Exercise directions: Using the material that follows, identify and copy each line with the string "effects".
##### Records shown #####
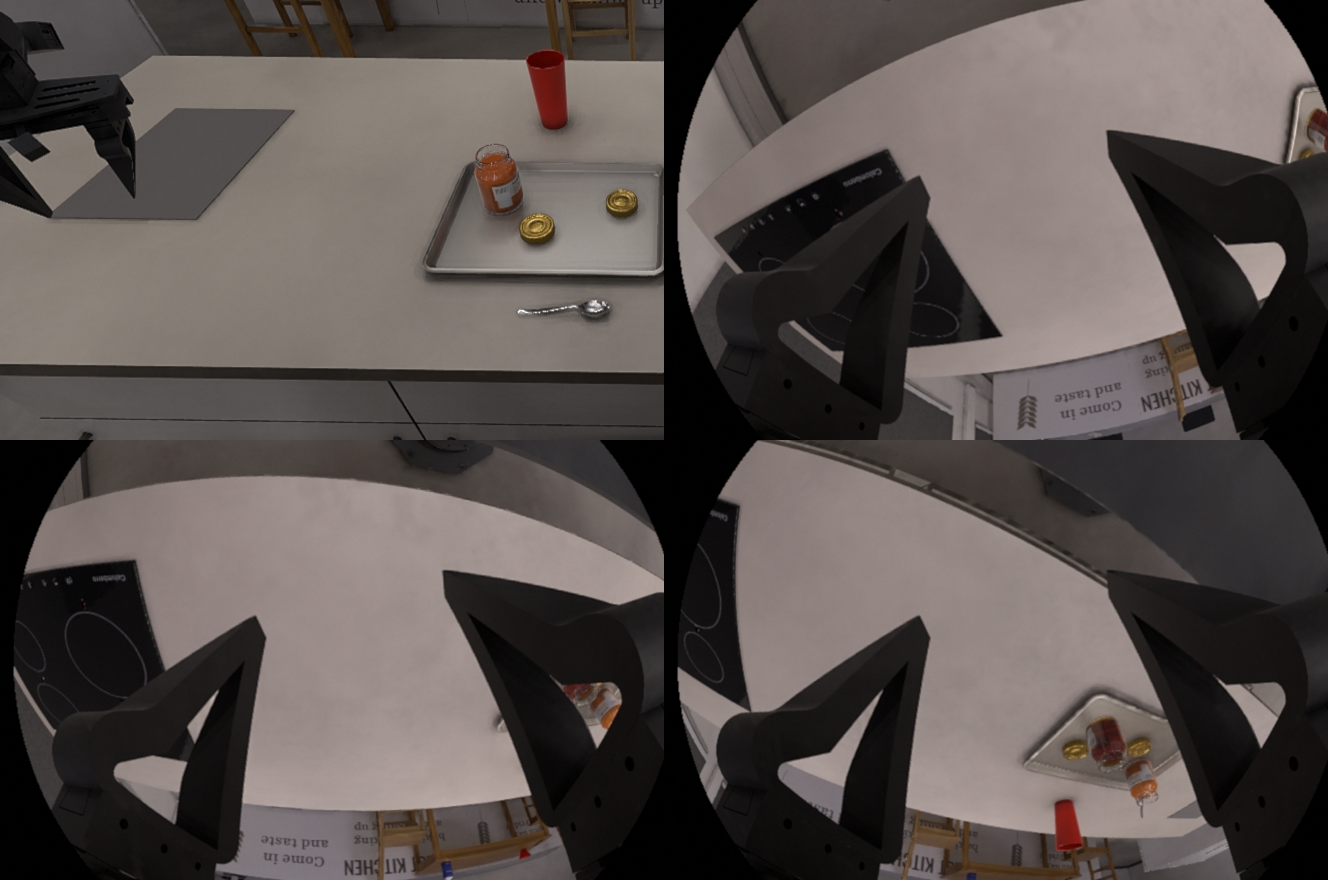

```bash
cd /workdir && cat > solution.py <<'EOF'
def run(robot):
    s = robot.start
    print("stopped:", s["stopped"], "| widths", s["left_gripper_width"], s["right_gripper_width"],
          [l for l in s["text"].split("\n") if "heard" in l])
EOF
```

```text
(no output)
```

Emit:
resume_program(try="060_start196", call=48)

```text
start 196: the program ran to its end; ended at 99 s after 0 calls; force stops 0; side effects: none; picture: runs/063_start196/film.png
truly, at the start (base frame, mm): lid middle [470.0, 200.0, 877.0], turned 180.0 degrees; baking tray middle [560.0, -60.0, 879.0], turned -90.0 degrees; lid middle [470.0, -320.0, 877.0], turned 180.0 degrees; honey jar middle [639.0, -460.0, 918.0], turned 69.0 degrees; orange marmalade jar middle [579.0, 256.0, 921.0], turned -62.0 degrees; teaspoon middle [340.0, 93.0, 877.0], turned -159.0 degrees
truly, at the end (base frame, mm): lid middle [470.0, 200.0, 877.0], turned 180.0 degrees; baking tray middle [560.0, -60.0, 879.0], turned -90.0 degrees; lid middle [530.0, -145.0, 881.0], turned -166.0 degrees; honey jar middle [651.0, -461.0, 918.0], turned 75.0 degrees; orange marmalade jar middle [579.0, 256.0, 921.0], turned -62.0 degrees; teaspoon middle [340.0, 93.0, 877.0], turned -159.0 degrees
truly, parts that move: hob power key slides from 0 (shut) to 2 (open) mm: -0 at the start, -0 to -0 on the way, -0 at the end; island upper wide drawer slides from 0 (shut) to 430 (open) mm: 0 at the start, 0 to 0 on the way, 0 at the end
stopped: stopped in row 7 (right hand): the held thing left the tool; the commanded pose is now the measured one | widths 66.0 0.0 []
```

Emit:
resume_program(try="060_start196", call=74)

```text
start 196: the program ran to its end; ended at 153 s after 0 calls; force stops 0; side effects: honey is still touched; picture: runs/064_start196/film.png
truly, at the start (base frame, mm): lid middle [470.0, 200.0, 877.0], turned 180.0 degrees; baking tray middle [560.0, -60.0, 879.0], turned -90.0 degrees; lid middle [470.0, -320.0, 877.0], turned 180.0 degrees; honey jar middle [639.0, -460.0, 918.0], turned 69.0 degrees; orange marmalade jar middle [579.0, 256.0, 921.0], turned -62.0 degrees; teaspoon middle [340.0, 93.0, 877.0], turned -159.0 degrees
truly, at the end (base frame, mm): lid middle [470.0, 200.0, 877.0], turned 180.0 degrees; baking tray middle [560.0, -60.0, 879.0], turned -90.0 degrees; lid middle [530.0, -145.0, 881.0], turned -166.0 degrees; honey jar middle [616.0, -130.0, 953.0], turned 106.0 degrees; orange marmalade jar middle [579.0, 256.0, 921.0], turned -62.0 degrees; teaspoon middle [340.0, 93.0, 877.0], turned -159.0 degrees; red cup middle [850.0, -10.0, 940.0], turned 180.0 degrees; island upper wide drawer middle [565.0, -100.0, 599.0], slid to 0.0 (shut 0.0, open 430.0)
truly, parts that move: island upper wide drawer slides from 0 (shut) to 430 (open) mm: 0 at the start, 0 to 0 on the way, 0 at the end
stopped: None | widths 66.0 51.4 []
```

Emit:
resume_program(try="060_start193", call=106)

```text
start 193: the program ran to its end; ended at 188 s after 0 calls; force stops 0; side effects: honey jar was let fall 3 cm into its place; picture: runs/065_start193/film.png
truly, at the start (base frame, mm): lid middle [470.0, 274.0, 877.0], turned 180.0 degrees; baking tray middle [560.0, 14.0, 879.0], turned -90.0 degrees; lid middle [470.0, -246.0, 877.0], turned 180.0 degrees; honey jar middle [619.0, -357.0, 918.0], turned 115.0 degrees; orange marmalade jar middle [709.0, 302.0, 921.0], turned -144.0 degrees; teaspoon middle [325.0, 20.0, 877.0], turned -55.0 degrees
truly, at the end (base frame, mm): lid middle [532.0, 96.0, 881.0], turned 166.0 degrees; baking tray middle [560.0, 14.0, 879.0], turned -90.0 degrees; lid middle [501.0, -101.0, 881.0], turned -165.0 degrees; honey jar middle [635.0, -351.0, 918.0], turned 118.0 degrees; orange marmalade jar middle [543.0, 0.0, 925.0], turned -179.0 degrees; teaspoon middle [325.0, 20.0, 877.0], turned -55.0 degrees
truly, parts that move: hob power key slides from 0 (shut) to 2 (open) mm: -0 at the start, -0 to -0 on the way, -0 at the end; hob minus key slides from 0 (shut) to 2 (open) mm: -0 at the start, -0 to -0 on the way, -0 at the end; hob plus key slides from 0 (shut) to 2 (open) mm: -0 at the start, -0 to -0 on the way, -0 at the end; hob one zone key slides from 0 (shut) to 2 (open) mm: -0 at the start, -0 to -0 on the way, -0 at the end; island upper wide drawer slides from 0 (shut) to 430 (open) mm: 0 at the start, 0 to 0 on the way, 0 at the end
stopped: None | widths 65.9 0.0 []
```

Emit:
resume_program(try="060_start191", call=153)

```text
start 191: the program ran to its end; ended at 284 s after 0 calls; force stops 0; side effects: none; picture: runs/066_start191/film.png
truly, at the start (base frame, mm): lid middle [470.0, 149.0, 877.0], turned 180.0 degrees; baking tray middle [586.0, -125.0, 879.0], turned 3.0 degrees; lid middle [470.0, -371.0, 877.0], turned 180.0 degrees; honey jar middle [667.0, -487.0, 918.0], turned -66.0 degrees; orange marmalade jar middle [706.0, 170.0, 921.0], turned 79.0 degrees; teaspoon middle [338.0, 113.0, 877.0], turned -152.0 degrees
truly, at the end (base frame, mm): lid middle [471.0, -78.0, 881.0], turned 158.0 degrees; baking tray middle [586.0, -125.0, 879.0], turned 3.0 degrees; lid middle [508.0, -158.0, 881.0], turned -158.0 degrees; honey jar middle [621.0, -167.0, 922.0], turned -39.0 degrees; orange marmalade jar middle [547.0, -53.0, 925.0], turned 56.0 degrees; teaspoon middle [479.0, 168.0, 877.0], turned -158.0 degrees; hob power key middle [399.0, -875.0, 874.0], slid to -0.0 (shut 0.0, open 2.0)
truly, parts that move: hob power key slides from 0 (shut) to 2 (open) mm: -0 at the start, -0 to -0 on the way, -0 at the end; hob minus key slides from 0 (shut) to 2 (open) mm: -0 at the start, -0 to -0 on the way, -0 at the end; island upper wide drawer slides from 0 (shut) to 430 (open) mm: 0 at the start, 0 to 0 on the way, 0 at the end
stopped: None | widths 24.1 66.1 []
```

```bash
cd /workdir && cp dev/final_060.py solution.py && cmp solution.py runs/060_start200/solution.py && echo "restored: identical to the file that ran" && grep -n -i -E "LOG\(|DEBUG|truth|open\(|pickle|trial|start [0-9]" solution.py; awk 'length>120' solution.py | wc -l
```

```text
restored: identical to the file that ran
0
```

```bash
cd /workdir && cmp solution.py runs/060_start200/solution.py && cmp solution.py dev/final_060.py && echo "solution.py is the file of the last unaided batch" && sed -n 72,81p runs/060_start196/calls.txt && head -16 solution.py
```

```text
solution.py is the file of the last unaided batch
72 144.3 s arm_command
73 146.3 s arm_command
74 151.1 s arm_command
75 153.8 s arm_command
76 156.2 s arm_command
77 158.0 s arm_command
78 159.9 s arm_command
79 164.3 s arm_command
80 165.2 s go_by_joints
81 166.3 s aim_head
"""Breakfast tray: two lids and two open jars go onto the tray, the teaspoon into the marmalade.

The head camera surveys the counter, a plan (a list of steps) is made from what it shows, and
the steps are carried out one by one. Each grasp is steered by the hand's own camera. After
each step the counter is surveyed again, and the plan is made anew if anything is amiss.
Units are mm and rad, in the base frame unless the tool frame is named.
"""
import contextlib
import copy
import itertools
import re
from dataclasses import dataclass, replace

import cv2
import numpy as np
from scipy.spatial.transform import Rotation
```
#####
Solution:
start 196: the program ran to its end; ended at 99 s after 0 calls; force stops 0; side effects: none; picture: runs/063_start196/film.png
start 196: the program ran to its end; ended at 153 s after 0 calls; force stops 0; side effects: honey is still touched; picture: runs/064_start196/film.png
start 193: the program ran to its end; ended at 188 s after 0 calls; force stops 0; side effects: honey jar was let fall 3 cm into its place; picture: runs/065_start193/film.png
start 191: the program ran to its end; ended at 284 s after 0 calls; force stops 0; side effects: none; picture: runs/066_start191/film.png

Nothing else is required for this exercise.